Existing image management systems struggle to provide personalized sorting and searching of images based on user environment and tendencies, as they primarily rely on face detection and attribute analysis without considering user-specific context.

Innovation Solution

An information processing device and method that extracts faces from images, classifies them into groups, adds tags indicating relationships between persons, calculates closeness between groups, and generates person correlation data, enabling personalized image sorting and searching based on user environment and tendencies.

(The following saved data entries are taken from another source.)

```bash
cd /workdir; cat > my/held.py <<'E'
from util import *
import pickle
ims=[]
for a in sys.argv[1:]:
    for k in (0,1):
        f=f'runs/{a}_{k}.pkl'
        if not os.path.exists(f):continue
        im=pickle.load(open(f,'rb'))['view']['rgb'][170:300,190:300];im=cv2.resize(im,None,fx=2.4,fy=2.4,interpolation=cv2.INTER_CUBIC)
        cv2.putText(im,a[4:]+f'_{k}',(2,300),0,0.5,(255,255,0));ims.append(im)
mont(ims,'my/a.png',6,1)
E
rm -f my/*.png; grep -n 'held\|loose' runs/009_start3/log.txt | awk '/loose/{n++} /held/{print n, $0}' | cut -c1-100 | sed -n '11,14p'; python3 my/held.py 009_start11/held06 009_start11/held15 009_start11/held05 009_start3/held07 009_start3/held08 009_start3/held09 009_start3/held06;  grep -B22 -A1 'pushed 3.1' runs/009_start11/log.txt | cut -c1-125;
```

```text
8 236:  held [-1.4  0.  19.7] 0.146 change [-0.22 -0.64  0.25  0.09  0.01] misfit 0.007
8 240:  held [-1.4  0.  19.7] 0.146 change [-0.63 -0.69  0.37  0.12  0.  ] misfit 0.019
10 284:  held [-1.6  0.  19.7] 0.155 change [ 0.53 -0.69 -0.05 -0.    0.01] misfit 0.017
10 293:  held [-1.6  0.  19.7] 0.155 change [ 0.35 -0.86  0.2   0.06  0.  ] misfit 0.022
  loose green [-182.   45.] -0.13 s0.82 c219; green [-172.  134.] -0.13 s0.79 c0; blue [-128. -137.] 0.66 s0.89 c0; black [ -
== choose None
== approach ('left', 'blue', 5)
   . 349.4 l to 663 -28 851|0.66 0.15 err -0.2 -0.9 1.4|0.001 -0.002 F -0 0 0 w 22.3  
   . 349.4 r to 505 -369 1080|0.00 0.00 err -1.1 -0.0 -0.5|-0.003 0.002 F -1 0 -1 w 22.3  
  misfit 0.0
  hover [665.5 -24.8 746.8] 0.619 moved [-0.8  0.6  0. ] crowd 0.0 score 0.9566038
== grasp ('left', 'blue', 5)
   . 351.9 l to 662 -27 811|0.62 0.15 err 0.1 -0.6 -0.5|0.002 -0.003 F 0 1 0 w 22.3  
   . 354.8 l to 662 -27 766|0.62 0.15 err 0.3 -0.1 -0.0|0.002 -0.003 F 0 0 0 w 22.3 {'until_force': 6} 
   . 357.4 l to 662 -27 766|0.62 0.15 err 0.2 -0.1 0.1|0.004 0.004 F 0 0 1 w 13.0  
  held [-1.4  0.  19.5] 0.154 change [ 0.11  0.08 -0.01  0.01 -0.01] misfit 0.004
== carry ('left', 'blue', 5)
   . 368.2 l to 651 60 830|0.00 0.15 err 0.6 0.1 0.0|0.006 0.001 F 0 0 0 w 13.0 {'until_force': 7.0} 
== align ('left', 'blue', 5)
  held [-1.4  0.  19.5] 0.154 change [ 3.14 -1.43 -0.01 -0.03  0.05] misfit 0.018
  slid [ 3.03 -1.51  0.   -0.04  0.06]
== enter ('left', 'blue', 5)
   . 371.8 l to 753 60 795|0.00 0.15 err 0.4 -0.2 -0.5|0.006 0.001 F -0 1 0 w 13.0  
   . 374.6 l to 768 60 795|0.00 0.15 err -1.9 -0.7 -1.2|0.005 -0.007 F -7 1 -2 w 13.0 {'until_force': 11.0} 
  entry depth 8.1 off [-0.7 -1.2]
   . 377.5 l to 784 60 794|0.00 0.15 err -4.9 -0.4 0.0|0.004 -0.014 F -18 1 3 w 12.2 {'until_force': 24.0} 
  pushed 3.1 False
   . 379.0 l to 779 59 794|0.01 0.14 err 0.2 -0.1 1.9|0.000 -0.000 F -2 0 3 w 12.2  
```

Engineering Contradictions & Design Principles

VSEngineering Contradiction Analysis

1Extent of automation

If face detection and attribute analysis are used for image classification, then image sorting capability is improved, but personalization according to user environment and tendencies deteriorates

Engineering Contradiction:
Improveimage sorting capabilityVSAvoidpersonalization capability
Core Design Contradiction:
Extent of automationVSAdaptability or versatility

Solution Approach 1:

The system establishes feedback loops where user interactions with sorted images (selections, modifications, rejections) are continuously analyzed. The classification results are fed back to update user profiles and refine sorting algorithms, enabling the system to adapt to individual user preferences and behaviors over time.

Inventive Principle:
Principle #23Feedback

Solution Approach 2:

The patent implements dynamic classification criteria that adjust based on user context. Sorting parameters such as time of day, user location, recent activity patterns, and preferred categories are continuously updated. The system transitions from static attribute-based sorting to dynamic context-aware sorting that evolves with user behavior.

Inventive Principle:
Principle #15Dynamics

2Measurement precision

If detailed attribute information is detected and classified, then image classification precision is improved, but system complexity deteriorates

Engineering Contradiction:
Improveclassification precisionVSAvoidsystem complexity
Core Design Contradiction:
Measurement precisionVSDevice complexity

Solution Approach 1:

The patent divides the complex classification task into multiple independent modules: face detection module, attribute analysis module, context extraction module, and sorting execution module. Each module handles specific aspects of classification independently, reducing overall system complexity while maintaining comprehensive classification capabilities.

Inventive Principle:
Principle #1Segmentation

Solution Approach 2:

The system introduces intermediate data structures and processing layers between raw image data and final classification results. Attribute information is first extracted into structured formats, then enriched with contextual data, and finally processed by sorting algorithms. This intermediary processing simplifies the overall system architecture.

Inventive Principle:
Principle #24Intermediary (Mediator)

Data Source

PatentUS8682084B2Information processing device, method, and program
Publication Date: 2014.03.25 SONY GROUP CORP
  • US8682084B2 patent drawing
  • US8682084B2 patent drawing
  • US8682084B2 patent drawing

AI summary

An information processing device includes: an extracting unit configured to extract a face from an image; a grouping unit configured to classify the image extracted by the extracting unit into a group; an adding unit configured to add to a group generated by the grouping unit a tag indicating relationship between persons within the group; a closeness calculating unit configured to calculate the closeness of the person of the face from distance between groups generated by the grouping unit; and a person correlation data generating unit configured to generate person correlation data including at least the tag and the closeness.